"In principle this idea should work, and it should definitely be examined further," said John Latham, an atmospheric scientist at the University Corporation for Atmospheric Research in Boulder, who is also developing engineering solutions to mitigate climate change.
Preliminary laboratory tests using cylindrical pipes in a tank of water have shown that the concept has potential, at least on a small scale, Lovelock and Rapley point out.
Making the Problem Worse?
But there are a number of issues with such a proposal, other researchers say.
"Pumping deep water to the surface not only pumps nutrients up, but also carbon dioxide," said Penny Chisholm, an environmental engineer at the Massachusetts Institute of Technology in Cambridge.
Initially the deep waters might "exhale" carbon dioxide into atmosphere, adding to the global warming problem.
"Only after the outgassing is complete will the surface ocean start to take up carbon dioxide, and it is unclear whether there will actually be a net transfer of carbon dioxide to the deep ocean," said Eric Achterberg, an oceanographer at the University of Southampton in England.
Another concern is that meddling with oceanic water circulation might be damaging to ocean life.
"If done on a large enough scale then problems with oxygen depletion could occur in subsurface waters, which would probably have knock-on effects for ecosystems," said Toby Tyrrell, an ocean ecology expert at the University of Southampton.
Time to Test
Lovelock and Rapley acknowledge that there could be problems but still think that the idea deserves to be tested.

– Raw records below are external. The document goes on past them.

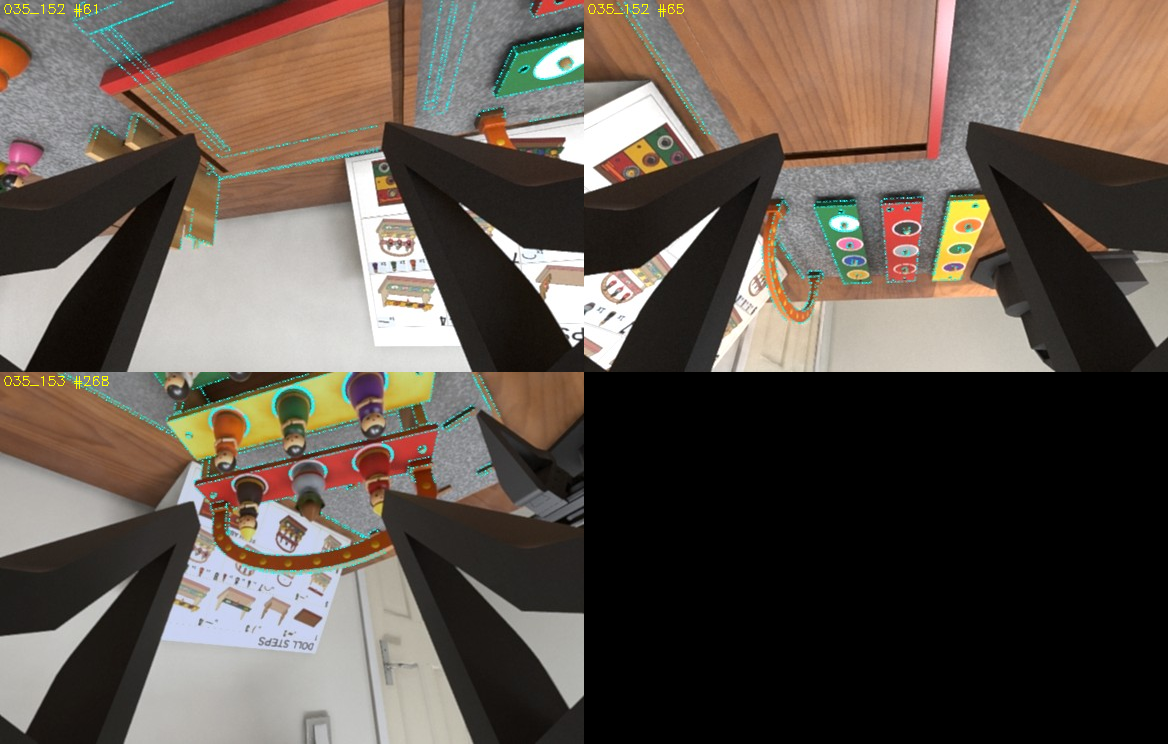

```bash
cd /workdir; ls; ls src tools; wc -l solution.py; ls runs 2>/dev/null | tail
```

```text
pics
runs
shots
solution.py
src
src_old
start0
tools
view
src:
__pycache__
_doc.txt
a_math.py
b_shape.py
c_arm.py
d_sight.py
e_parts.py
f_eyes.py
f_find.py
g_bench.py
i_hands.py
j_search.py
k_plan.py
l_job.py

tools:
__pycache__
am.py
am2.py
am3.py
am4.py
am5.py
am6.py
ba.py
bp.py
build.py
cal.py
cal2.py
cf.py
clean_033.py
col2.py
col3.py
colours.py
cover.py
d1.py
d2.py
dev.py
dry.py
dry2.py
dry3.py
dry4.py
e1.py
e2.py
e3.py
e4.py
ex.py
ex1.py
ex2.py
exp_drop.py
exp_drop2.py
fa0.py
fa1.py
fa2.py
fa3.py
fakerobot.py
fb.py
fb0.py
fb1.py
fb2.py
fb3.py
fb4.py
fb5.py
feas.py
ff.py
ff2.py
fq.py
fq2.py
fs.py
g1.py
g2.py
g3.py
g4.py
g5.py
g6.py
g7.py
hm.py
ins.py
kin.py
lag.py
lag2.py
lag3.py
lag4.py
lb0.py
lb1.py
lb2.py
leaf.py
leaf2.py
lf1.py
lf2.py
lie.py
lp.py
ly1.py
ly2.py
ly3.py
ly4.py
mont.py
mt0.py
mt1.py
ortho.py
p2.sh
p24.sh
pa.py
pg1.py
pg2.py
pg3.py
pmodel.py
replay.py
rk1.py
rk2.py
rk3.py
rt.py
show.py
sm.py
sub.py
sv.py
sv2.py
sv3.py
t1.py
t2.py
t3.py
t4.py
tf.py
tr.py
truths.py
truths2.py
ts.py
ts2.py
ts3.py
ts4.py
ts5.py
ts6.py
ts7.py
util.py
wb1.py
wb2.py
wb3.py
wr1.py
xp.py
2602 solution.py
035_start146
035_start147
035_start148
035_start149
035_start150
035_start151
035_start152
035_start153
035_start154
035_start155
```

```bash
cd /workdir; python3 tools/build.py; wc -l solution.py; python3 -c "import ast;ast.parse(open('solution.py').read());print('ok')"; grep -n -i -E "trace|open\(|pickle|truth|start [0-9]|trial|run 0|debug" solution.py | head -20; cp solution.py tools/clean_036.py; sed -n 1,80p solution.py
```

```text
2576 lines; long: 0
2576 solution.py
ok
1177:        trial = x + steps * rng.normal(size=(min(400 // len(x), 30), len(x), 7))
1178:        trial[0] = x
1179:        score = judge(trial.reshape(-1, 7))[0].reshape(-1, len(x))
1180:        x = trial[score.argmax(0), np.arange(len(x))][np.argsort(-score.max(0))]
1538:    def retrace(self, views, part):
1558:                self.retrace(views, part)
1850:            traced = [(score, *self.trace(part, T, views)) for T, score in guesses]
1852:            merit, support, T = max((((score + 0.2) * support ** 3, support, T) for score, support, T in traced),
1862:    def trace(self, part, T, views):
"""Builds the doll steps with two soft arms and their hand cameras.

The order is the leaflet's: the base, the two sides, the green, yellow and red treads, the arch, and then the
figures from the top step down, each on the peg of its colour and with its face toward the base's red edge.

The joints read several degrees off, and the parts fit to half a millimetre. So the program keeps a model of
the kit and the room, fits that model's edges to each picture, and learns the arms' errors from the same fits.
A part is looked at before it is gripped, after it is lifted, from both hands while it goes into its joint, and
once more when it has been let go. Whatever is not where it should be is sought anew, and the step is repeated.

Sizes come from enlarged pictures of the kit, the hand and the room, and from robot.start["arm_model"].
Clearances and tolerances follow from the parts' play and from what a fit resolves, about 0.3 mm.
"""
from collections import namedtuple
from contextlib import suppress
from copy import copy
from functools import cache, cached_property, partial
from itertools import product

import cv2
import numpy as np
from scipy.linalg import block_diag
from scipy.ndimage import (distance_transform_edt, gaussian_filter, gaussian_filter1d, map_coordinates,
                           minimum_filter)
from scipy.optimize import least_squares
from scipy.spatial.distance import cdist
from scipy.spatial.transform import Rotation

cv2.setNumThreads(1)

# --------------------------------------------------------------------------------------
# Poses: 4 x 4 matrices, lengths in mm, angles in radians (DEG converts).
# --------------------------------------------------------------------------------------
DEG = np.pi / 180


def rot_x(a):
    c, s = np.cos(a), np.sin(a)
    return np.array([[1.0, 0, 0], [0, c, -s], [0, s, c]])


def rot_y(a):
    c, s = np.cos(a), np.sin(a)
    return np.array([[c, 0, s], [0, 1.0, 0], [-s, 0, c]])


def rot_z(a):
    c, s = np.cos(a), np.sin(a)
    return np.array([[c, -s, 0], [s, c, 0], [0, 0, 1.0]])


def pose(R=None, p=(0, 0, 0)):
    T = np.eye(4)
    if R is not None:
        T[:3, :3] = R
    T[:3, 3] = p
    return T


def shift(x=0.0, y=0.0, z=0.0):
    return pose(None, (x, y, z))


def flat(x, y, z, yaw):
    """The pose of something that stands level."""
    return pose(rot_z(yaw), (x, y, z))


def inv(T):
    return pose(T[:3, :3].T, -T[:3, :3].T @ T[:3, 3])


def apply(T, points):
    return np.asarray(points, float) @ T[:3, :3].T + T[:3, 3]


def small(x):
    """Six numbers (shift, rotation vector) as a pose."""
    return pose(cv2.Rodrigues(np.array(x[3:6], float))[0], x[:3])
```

The problem of global warming is so serious, they say, that we may have to resort to climate-engineering solutions and accept some of the unwanted consequences.
"Even if we stopped emitting carbon dioxide tomorrow we are still committed to significant temperature rise," Rapley said.
"We don't think that scrubbing carbon dioxide out of chimneys and driving energy efficient cars will be sufficient. We need to draw carbon dioxide out of the atmosphere too."
The pair is already working with an anonymous sponsor on building an oceanic prototype.
"We can do a small-scale trial and discover any problems, giving us opportunity to back off if need be," Rapley said.
If all goes well the scientists envision situating their pipes in areas where they would have a dual purpose, such as the Gulf of Mexico and the Coral Sea off northeast Australia.
Cooler surface waters in such locations could help take the oomph out of Atlantic hurricanes and revitalize coral in the Great Barrier Reef.
The new proposal ties back to Lovelock's best-known work, the Gaia hypothesis.
In the 1960s Lovelock formulated the idea that Earth functions like a living organism, with both living and nonliving parts interacting to regulate the planet's environment. (Related: "New Technologies Emerge in Search for Alien Life" [February 7, 2003].)
Lovelock and Rapley see today's global warming as a disease of Earth caused by human actions.
"Our idea is to stimulate the Earth's immune system," Rapley said, "and help it to cure itself of its current infection."